The Fragmentation Mechanism of Heterogeneous Granite by High-Voltage Electrical Pulses

The high-voltage electrical pulses (HVEP) technology is the most potential method to improve the rate of penetration (ROP) in deep hard formations. A detailed understanding of the fragmentation mechanism by HVEP is essential to enhance ROP in rock-breaking and to optimize the electrical parameters. However, few pieces of researches are focused on the uneven dielectric properties of rock. This paper uses particle flow code software and Voronoi tessellation to generate granite models with different heterogeneity indexes; the granite models consider the differences in the micro-dielectric properties and particle size of various mineral components. The simulation of the plasma channel growth process, which considers the circuit equations of HVEP and the probabilistic development model, is analyzed. The results show that the concentration of the electric field in the feasible region makes the extreme value of the entire electric field smaller, which puts forward a higher energy demand for the initial breakdown of granite.
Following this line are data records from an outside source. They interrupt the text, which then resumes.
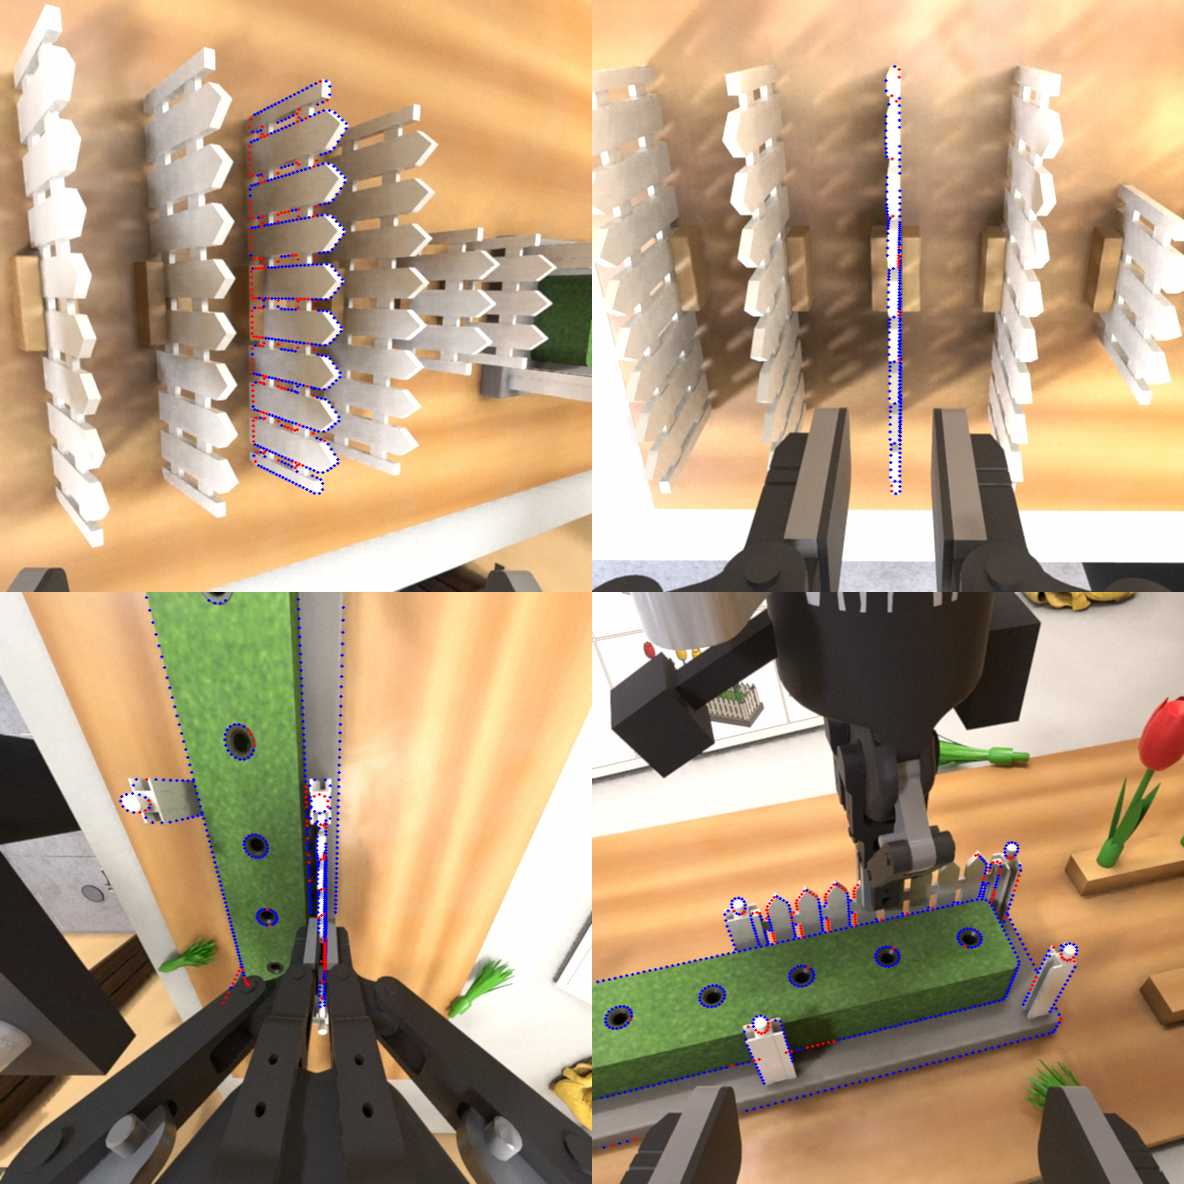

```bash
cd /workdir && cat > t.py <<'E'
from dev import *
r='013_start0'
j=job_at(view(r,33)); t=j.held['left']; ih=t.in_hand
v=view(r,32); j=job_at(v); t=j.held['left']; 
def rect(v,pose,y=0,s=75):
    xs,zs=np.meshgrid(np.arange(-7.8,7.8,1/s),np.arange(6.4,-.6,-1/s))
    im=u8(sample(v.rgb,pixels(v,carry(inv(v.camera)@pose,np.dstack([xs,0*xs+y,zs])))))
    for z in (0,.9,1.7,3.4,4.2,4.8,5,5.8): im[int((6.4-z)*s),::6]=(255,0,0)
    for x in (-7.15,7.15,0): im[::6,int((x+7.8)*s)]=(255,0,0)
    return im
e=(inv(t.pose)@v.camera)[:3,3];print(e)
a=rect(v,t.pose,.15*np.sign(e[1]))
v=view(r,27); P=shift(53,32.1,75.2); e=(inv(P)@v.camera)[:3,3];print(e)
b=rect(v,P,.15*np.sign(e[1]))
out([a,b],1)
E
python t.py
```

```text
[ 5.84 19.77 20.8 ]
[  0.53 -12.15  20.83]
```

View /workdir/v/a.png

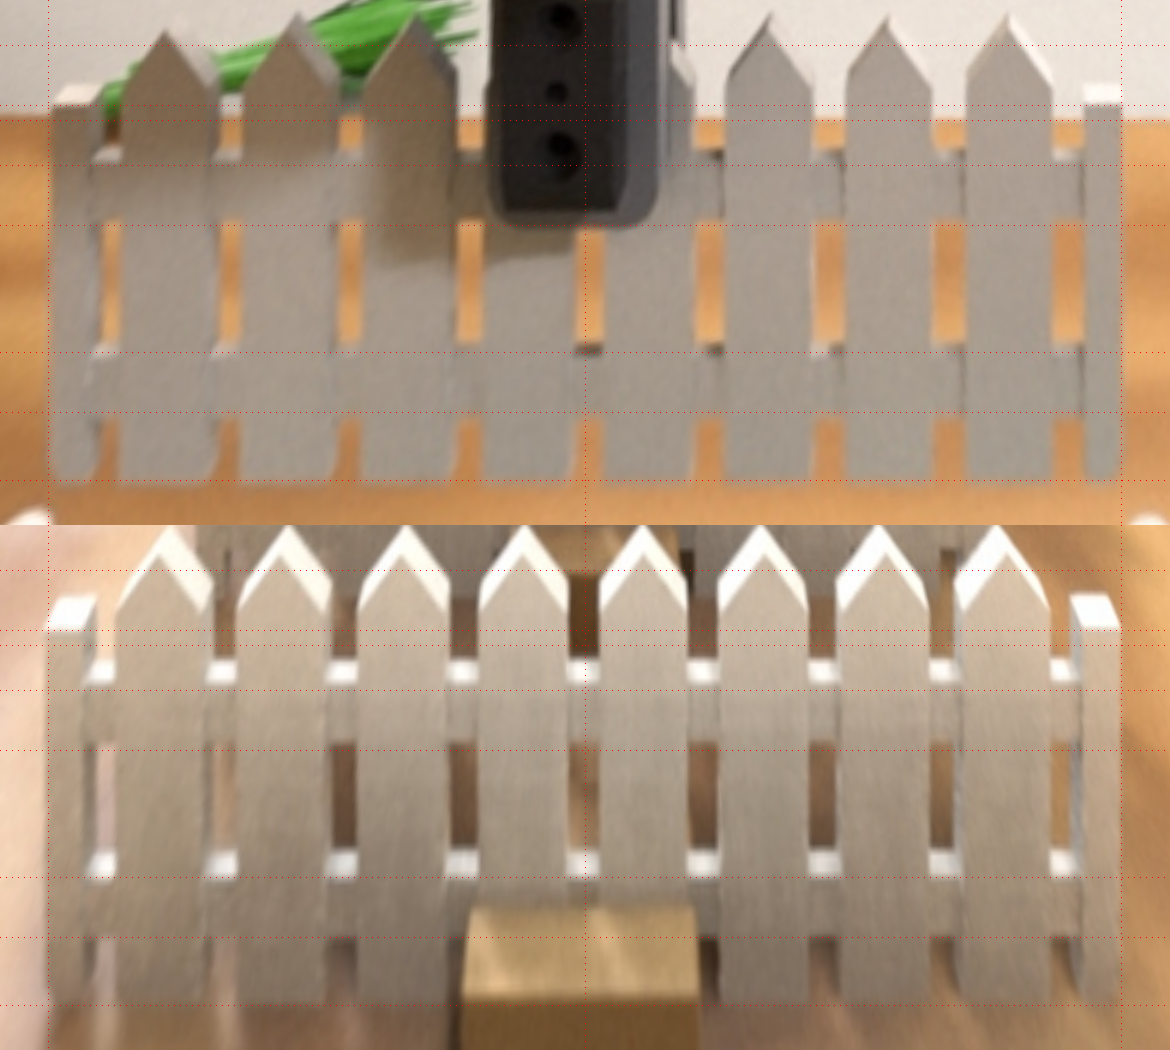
The finer the grain size of granite, the smaller the broken ratio coefficient, and the better the crushing degree of HVEP. There is almost no difference in the energy efficiency of HVEP between granites with different heterogeneity indexes. The total length of the plasma channel is dominated by directional self-direction and priority of tips, which is positively correlated with the energy efficiency of HVEP. The research results have definite guiding significance for engineering application of HVEP, bottom hole assembly design, and drilling tool design of HVEP.

Automated summary

This study investigates the fragmentation mechanism of high-voltage electrical pulses (HVEP) in rock-breaking and finds that a finer grain size of granite leads to better crushing degree of HVEP. Additionally, the length of the plasma channel is positively correlated with the energy efficiency of HVEP. These research findings have significant implications for the engineering application and design of HVEP.